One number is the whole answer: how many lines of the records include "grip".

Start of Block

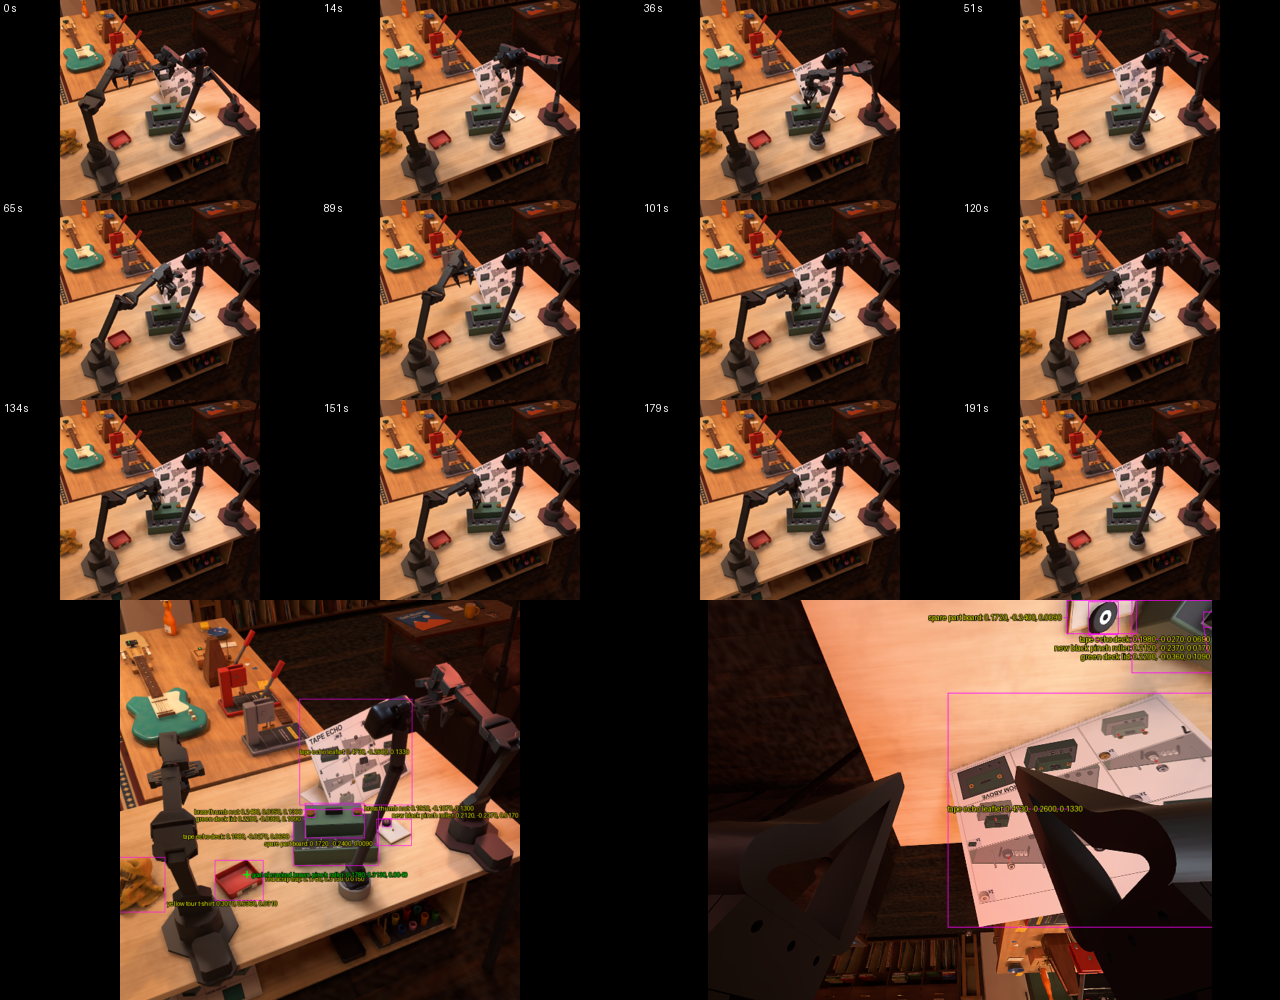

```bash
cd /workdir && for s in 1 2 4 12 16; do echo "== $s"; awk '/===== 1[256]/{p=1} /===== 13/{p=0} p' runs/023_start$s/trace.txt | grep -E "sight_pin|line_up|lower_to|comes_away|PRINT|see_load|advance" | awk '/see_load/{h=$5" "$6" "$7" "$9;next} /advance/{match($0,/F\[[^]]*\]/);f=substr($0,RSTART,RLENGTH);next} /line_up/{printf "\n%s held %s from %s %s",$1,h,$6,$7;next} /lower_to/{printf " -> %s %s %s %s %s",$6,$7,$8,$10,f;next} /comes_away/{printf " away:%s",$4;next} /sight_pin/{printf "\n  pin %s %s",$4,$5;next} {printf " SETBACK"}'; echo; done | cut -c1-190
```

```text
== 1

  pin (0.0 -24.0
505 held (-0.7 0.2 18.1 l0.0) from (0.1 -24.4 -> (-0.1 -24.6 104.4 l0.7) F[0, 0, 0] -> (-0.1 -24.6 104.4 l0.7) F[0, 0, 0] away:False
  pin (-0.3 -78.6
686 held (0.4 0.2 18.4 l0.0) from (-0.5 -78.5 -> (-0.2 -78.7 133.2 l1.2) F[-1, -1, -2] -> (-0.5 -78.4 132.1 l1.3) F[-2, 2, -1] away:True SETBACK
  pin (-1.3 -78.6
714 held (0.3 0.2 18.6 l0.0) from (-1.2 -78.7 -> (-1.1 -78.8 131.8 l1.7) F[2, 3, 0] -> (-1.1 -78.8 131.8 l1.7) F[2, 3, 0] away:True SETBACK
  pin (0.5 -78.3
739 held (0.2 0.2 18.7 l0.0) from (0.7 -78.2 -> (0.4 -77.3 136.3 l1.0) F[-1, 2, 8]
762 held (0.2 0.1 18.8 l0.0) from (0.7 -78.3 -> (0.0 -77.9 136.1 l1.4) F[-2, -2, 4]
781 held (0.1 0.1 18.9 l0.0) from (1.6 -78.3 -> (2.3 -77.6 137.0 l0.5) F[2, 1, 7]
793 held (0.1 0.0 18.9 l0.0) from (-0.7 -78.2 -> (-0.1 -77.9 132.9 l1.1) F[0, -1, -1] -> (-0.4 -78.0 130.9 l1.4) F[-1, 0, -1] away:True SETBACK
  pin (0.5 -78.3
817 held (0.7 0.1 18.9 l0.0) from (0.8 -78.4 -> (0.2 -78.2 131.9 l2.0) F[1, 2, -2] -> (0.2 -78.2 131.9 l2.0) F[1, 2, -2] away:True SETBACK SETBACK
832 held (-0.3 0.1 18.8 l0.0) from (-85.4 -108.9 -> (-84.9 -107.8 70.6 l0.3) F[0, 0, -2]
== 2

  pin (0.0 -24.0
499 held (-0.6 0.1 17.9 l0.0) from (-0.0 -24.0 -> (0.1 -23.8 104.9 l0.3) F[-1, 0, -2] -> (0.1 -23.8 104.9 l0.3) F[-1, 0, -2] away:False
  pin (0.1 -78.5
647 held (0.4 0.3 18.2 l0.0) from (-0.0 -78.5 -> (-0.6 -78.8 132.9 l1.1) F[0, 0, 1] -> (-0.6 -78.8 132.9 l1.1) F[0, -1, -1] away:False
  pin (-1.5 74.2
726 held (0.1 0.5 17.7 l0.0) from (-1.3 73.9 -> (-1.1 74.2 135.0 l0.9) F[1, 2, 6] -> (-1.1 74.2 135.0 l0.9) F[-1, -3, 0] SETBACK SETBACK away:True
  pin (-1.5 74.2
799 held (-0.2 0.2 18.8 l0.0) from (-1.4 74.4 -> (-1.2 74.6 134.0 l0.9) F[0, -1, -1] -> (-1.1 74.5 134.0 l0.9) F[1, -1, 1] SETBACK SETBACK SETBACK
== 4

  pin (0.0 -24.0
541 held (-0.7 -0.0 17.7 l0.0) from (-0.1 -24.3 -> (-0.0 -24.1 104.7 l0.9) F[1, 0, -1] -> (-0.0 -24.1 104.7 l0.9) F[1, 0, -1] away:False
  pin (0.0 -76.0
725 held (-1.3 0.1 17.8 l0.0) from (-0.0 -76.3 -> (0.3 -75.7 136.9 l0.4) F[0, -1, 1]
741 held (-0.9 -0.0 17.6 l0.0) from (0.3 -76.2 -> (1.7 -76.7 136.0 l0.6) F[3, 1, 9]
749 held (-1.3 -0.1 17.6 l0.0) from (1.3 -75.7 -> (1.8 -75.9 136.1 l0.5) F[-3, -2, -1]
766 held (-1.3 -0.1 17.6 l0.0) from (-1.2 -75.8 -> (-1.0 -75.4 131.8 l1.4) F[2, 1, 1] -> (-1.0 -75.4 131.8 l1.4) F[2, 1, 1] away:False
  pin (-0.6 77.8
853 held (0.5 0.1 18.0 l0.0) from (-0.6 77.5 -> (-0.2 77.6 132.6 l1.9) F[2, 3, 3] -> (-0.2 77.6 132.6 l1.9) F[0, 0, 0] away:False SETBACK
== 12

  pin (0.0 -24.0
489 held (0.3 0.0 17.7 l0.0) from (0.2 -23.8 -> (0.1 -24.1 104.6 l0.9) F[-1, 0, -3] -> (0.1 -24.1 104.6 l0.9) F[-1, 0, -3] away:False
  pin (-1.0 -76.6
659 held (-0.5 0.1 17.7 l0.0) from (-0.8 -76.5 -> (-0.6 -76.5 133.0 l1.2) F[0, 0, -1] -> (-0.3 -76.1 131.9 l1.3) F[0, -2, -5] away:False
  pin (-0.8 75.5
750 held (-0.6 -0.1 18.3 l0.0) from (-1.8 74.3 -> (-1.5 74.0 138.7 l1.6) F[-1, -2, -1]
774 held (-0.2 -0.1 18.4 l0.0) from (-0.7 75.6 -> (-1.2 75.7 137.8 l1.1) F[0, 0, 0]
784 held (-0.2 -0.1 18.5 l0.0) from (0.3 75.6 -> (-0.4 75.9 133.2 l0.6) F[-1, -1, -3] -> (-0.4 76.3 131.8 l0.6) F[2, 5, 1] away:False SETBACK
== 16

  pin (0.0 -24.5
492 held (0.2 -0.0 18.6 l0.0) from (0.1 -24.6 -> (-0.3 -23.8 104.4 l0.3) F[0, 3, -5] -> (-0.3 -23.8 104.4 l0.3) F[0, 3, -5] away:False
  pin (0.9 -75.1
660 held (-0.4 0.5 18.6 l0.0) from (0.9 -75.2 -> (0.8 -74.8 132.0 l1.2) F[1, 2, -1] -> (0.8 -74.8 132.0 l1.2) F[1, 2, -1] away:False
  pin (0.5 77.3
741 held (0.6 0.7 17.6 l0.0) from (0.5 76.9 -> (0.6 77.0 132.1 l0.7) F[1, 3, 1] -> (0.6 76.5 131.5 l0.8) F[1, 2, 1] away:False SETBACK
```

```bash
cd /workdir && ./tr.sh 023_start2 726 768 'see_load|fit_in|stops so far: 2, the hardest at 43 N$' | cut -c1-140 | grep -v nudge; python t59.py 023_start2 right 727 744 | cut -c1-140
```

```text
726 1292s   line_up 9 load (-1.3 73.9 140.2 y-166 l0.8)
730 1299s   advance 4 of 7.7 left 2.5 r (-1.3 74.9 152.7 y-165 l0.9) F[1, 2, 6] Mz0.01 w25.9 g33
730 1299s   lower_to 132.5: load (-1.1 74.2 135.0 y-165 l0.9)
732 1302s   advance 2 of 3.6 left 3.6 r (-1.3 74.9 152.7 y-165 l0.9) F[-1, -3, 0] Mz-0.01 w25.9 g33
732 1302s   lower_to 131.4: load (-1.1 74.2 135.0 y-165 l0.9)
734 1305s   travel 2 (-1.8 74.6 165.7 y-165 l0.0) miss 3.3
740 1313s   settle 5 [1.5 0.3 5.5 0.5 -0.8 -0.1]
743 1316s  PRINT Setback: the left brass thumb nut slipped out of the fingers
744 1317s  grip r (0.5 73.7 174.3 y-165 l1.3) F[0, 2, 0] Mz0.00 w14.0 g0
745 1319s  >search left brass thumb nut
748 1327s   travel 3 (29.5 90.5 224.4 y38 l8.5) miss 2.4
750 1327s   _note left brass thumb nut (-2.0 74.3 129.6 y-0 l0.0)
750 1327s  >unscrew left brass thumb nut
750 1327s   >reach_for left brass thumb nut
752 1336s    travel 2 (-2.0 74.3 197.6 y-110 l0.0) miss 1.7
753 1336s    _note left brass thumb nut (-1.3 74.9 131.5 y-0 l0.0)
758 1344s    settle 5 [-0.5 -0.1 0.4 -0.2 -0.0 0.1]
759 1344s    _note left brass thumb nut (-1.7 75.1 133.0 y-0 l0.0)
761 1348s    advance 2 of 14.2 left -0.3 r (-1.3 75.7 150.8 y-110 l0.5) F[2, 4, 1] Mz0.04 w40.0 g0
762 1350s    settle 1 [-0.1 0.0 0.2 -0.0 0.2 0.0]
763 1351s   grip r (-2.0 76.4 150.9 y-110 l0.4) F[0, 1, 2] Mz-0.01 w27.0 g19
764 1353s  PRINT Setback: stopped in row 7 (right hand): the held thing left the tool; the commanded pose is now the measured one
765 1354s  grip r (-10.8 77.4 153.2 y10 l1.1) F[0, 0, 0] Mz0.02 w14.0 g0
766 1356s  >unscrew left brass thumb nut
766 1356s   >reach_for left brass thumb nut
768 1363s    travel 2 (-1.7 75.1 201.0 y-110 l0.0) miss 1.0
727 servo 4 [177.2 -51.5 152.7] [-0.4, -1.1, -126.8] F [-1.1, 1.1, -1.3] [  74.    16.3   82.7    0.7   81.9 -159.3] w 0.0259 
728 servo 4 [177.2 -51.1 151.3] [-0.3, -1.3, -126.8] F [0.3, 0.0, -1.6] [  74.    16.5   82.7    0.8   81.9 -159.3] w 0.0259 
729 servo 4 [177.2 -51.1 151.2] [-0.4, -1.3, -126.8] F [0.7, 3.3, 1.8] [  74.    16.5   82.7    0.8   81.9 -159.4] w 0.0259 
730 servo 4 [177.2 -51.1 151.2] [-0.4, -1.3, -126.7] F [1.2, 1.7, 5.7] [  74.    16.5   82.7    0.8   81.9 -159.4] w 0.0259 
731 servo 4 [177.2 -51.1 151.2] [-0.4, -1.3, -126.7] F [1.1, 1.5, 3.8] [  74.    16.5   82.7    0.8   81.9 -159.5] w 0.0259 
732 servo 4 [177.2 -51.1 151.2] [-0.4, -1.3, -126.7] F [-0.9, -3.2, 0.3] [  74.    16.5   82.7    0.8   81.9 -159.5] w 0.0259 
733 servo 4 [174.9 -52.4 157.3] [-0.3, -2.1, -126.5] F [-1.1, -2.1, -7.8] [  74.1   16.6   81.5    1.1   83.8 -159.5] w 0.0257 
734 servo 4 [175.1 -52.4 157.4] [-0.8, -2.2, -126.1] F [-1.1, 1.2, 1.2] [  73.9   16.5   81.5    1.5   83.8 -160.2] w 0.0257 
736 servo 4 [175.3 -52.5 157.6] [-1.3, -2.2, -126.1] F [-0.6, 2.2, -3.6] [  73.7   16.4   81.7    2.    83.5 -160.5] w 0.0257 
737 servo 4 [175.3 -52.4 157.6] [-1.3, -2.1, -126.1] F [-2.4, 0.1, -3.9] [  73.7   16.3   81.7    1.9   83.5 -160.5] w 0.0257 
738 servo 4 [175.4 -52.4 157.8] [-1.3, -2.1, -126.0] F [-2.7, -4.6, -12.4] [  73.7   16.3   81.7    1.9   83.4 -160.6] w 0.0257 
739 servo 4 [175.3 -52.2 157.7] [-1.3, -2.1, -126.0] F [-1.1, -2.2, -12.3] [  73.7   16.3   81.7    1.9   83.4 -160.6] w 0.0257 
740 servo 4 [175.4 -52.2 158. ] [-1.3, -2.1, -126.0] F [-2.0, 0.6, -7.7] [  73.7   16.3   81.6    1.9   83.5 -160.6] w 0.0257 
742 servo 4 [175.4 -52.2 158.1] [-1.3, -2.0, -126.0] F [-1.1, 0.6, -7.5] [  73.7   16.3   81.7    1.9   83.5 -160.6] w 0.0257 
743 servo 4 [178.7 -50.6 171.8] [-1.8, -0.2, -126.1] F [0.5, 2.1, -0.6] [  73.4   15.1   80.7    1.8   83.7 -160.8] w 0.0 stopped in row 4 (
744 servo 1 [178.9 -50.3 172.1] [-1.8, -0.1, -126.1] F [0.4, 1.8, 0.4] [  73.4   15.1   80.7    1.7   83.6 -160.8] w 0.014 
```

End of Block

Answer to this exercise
3